Correct. We miss some good tutorials on writing servers. We have some
examples in tests though, which can already help you to get started:
https://gitlab.com/libssh/libssh-mirror/-/tree/master/tests/pkd
https://gitlab.com/libssh/libssh-mirror/-/tree/master/tests/server/test_server
Another example of server implementation is tmate-ssh-server, which is
probably closest what you want -- no authentication, just running stuff:
https://github.com/tmate-io/tmate-ssh-server/
So what I'm asking for - if this is okay - is a high-level walkthrough
of the process. I'm not asking you to write my program for me (people
who do that drive me nuts too 😄) but I'd like to get some idea of the
workflow. Like right now what I have is:
* Some forum posts say you need to call ssh_init(), so I started there.
* Then I created a "bind" structure using ssh_bind_new()
* Then I used ssh_bind_options_set to set the host name, port, and
private key path
* I also used ssh_set_blocking (with 0) because a game like Tron
shouldn't wait for the user to press Enter (like getchar())
* Then I used ssh_new() to create a new session structure
* Then ssh_bind_listen. At this point, my program waits for a new
connection. Then I do ssh me@localhost -p 12345 or whatever.
This seems to work.
* Then ssh_bind_accept. It seems to accept my connection and then
immediately disconnect. So that's progress.
* With NULL-checks and error-checks and all that every step of the
way, cuz this is C and that's how we roll. 😄
And here's where I am stuck. Forum posts suggest I need to create a
"channel" with ssh_channel_new; from there, theoretically, the
ssh_channel_write and ssh_channel_read do the reading/writing. Then
of course are all the close and free functions to clean up at the
end. And of course to support multiple users it would probably have
to call fork() and all that... but I'm nowhere near that point.
ssh_channel_new fails. I tried using session->channel, but apparently
that is a pointer to an "incomplete" type (an error I've never seen
before and will be researching this evening after work 😄)... so...
stalemate.
Any ideas? What am I missing here? At this point, my best guess is
that there another step required to "complete" the session's channel
pointer, some secondary initialization involved that isn't clear from
a long list of function names. 😄 Any ideas would be greatly
appreciated. Thanks and have a great day!

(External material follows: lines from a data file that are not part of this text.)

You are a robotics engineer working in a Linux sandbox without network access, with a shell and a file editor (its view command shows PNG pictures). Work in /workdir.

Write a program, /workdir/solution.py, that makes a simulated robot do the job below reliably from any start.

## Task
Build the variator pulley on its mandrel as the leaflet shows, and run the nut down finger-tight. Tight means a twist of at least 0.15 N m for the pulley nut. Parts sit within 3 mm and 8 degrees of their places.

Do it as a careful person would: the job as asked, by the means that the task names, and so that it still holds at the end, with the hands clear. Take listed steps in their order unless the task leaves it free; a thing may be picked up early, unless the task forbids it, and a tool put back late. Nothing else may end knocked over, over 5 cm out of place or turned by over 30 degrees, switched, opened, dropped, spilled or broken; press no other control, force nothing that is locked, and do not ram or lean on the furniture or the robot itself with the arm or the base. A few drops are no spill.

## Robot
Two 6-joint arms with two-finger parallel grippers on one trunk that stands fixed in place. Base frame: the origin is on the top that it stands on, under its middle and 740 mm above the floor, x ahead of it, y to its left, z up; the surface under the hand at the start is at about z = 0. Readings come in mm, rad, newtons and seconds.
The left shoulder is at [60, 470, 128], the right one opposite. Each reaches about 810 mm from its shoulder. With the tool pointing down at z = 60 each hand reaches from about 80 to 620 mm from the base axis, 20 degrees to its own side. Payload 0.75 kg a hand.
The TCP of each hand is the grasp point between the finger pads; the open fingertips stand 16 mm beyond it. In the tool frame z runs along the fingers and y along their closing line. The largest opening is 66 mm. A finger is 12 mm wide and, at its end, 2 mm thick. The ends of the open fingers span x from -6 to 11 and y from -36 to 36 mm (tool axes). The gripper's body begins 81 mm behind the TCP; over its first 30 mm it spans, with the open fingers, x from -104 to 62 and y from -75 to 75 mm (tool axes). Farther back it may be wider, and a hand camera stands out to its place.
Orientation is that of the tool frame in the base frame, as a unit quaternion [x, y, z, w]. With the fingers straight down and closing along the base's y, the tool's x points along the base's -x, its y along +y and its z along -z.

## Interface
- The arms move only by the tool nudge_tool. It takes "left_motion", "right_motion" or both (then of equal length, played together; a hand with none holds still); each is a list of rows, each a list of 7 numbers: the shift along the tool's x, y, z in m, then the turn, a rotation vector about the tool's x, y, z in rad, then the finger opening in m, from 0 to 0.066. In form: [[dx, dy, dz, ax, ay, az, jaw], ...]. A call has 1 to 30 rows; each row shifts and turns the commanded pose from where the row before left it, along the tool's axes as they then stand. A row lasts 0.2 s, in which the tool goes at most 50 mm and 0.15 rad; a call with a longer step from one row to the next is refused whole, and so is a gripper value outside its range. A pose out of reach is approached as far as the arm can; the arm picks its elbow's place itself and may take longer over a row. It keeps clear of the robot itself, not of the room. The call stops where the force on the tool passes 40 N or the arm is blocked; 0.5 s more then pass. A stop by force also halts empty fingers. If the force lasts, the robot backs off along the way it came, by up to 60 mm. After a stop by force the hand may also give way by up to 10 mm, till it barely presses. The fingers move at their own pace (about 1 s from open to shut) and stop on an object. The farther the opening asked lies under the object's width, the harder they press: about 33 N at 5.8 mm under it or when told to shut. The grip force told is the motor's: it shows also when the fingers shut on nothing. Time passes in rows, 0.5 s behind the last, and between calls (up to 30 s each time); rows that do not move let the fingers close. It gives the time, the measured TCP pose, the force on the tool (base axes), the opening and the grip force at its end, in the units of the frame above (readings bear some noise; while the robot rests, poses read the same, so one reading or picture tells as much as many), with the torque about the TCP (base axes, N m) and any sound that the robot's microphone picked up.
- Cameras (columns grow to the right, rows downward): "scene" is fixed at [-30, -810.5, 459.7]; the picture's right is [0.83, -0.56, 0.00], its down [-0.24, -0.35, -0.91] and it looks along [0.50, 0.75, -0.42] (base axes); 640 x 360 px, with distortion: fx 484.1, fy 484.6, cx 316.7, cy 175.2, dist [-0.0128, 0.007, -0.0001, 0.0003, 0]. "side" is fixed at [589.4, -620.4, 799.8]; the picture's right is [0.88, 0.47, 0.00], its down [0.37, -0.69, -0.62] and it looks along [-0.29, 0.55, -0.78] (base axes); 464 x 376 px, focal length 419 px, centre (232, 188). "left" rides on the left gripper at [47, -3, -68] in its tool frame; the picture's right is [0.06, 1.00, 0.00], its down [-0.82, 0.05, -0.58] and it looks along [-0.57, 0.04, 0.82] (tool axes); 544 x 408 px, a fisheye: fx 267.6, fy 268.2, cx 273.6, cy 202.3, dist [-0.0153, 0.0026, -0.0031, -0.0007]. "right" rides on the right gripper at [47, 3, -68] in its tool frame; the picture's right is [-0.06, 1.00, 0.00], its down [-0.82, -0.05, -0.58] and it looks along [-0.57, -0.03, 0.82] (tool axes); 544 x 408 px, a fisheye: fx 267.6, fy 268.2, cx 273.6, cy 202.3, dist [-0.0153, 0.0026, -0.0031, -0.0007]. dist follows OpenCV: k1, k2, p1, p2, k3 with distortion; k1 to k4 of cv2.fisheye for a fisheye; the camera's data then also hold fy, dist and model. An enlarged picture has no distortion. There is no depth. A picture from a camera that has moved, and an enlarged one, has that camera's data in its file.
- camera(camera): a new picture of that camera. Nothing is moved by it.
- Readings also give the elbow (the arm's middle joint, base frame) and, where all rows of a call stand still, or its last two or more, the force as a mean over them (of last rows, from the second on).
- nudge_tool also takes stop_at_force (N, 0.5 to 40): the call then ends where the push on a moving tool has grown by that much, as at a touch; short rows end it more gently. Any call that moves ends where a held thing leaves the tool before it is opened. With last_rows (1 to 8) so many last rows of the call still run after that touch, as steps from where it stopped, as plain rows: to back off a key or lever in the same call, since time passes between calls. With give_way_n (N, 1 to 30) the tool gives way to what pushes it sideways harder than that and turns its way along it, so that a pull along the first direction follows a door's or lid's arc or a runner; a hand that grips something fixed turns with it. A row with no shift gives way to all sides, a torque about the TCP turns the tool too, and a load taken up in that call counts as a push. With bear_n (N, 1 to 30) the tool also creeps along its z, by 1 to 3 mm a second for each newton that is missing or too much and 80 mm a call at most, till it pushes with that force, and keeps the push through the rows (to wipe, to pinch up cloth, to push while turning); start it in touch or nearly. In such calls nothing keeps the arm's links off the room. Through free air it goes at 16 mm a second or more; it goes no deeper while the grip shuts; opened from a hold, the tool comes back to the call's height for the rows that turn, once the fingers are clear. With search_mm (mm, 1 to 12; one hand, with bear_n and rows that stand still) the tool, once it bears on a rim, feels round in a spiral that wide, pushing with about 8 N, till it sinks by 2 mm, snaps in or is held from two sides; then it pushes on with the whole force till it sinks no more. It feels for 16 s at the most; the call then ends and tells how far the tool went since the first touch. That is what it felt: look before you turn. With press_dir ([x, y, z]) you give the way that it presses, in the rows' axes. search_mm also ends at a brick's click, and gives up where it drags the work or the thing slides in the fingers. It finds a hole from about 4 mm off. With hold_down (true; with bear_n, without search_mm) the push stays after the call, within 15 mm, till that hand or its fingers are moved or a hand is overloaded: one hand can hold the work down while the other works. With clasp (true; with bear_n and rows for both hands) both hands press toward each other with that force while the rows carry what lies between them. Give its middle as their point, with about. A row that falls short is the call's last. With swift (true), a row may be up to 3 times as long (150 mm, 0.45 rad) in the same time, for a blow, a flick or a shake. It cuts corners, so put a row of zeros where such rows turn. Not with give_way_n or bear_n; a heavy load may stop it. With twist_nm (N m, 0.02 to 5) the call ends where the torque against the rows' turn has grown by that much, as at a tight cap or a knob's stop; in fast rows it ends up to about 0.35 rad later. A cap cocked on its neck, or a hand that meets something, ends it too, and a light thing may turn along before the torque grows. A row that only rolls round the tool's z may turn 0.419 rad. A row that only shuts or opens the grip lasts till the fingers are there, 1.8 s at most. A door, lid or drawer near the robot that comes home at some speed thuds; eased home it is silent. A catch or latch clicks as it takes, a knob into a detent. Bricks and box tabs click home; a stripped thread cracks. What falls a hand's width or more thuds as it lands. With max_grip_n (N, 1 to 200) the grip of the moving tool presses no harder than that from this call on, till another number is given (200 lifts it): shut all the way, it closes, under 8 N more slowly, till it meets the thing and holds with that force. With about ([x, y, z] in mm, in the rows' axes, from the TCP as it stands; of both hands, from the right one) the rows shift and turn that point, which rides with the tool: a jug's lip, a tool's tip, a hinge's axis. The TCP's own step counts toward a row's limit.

We currently recommend creation of callback based servers. Previously,
there was some other way to do that, but yeah ... no documentation.
For callback based server, you define what functions are called when
user/clients makes some progress in the SSH protocol: authentication,
channel request, shell request, ... yes, these are requested by the
client so you can not just start them from the server side when you
think it is the right time. They are set here:
https://gitlab.com/libssh/libssh-mirror/-/blob/master/tests/server/test_server/default_cb.c#L767
You need to provide some authentication functions, to let the user in
and when session is requested, the callback
channel_open_request_session_function is called.
Then we have bunch of channel callbacks, which handle the terminal and
IO for you:
https://gitlab.com/libssh/libssh-mirror/-/blob/master/tests/server/test_server/default_cb.c#L795
I think this should give you some idea and help you started.
If you would be willing to write a couple of paragraphs about writing
ssh server, we would be very happy to accept them into the tutorial, as
this is quite common topic, but nobody picked this up yet.
Regards,
--
Jakub Jelen
Crypto Team, Security Engineering
Red Hat, Inc.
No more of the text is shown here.